Anyone able to help me speed up some code:

n = seq_len(ncol(mat)) # seq 1 to ncol(mat)
sym.pr<-outer(n,n,Vectorize(function(a,b) {
    return(adf.test(LinReg(mat[,c(a,b)]),k=0,alternative="stationary")$p.value)
}))

Where mat is an NxM matrix of N observation and M objects, e.g:

    Obj1 Obj2 Obj3
1      .    .    .
2      .    .    .    
3      .    .    .

LinReg is defined as:

# Performs linear regression via OLS
LinReg=function(vals) {  
  # regression analysis
  # force intercept c at y=0
  regline<-lm(vals[,1]~as.matrix(vals[,2:ncol(vals)])+0)

  # return spread (residuals)
  return(as.matrix(regline$residuals))
}

Basically I am performing a regression analysis (OLS) on every combination of Objects (i.e.
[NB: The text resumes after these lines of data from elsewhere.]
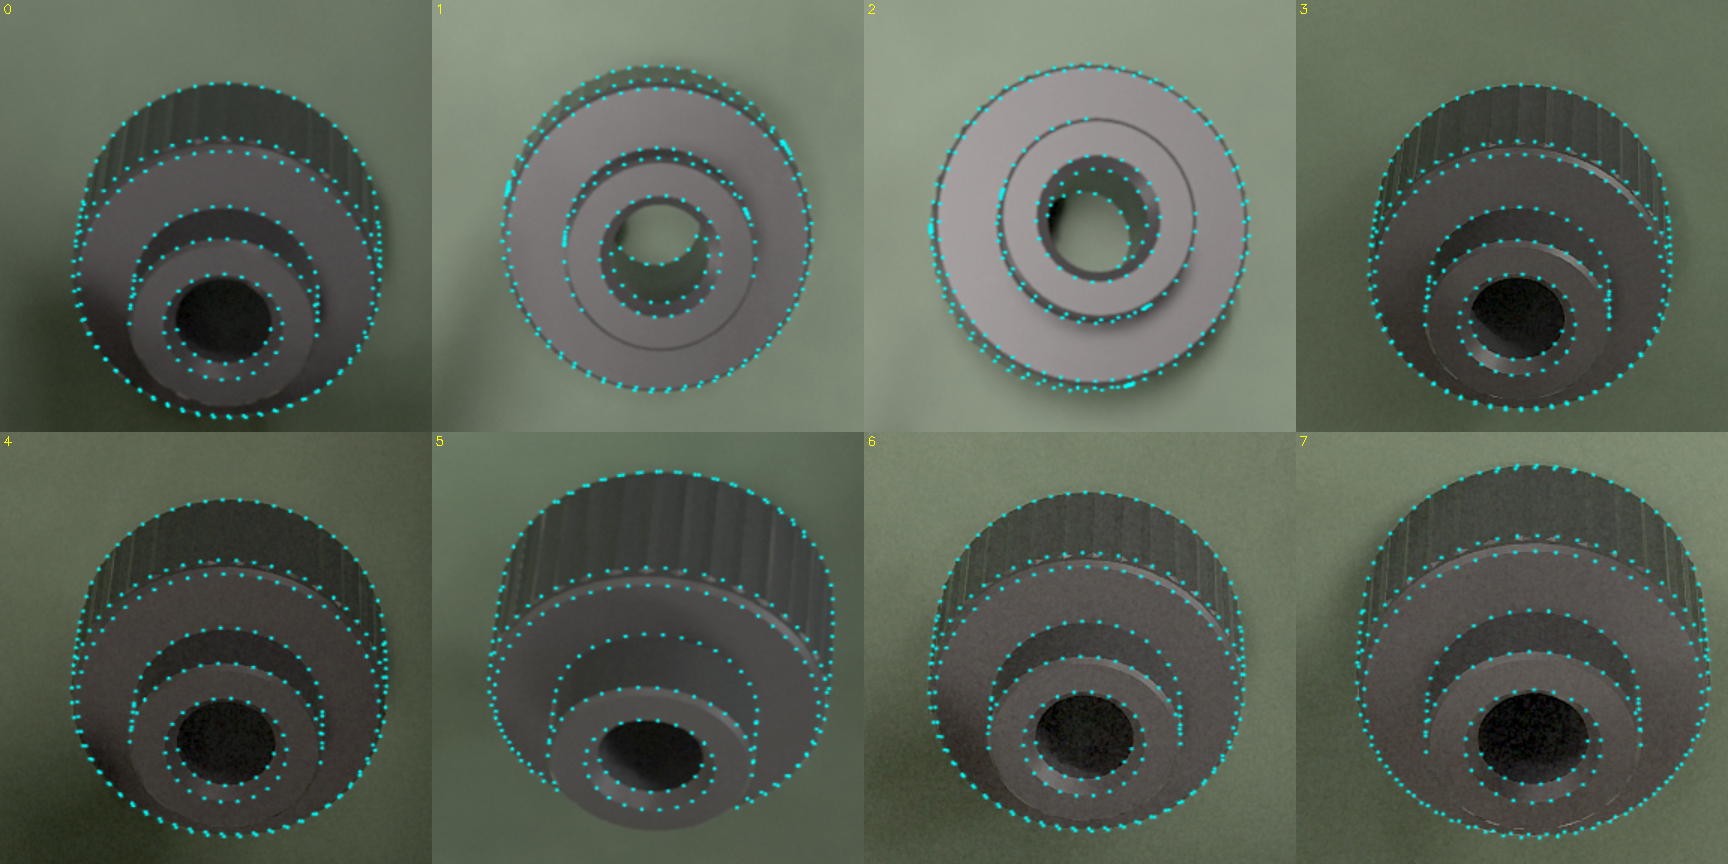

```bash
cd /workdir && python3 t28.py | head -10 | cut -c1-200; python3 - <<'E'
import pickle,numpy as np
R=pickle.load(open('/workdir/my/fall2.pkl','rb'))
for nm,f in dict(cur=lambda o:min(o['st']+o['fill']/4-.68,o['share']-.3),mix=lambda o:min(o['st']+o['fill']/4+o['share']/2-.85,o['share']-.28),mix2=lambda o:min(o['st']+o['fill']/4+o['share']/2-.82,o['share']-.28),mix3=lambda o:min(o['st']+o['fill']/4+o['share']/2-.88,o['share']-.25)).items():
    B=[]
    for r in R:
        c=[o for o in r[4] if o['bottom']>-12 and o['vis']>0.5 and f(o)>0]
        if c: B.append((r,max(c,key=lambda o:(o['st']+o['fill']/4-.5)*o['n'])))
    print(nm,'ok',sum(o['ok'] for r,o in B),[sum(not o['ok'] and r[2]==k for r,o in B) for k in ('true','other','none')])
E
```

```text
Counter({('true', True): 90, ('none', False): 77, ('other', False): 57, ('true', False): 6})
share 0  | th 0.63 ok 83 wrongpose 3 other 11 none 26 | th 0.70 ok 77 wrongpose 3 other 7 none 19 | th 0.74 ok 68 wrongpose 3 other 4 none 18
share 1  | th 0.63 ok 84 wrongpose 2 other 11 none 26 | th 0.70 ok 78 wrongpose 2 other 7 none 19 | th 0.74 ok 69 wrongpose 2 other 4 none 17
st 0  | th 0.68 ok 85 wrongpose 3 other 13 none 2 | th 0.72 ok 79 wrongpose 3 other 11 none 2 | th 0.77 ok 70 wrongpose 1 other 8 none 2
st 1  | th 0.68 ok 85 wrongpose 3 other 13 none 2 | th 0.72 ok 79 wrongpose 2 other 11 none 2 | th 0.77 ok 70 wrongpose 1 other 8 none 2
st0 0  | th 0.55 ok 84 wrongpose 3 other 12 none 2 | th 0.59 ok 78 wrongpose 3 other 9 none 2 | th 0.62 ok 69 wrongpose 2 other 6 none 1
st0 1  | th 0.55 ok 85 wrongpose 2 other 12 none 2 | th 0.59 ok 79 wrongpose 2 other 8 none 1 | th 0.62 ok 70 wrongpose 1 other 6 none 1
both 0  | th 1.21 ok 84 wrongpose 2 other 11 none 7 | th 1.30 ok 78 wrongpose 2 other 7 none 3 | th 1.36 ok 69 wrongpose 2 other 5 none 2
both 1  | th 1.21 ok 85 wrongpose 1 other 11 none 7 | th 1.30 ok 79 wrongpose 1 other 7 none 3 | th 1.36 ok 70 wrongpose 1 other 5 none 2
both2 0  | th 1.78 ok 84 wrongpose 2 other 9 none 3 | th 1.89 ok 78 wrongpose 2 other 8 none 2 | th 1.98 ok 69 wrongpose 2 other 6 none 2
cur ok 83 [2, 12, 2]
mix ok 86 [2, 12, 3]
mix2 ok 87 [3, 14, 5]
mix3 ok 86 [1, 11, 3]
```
Obj1, Obj2 and Obj2,Obj3 and Obj1, Obj3) in mat, then using the adf.test function from the tseries package and storing the p-value. The end result sym.pr is a symmetric matrix of all p-values (but actually it's not 100% symmetric, see here for more info), nevertheless it will suffice.

With the above code, on a 600x300 matrix (600 observations and 300 objects), it takes about 15 minutes..

I thought of maybe only calculating the upper triangle of the symmetric matrix, but not sure how to go about doing it.

Any ideas?

Thanks.

Was it helpful?

Solution

Starting with some dummy data

mdf <- data.frame( x1 = rnorm(5), x2 = rnorm(5), x3 = rnorm(5) )

I would firstly determine the combinations of interest. So if I understood you right the result of your calculation should be the same for mdf[c(i,j)] and mdf[c(j,i)]. in this case you could use the combn function, to determine the relevant pairs.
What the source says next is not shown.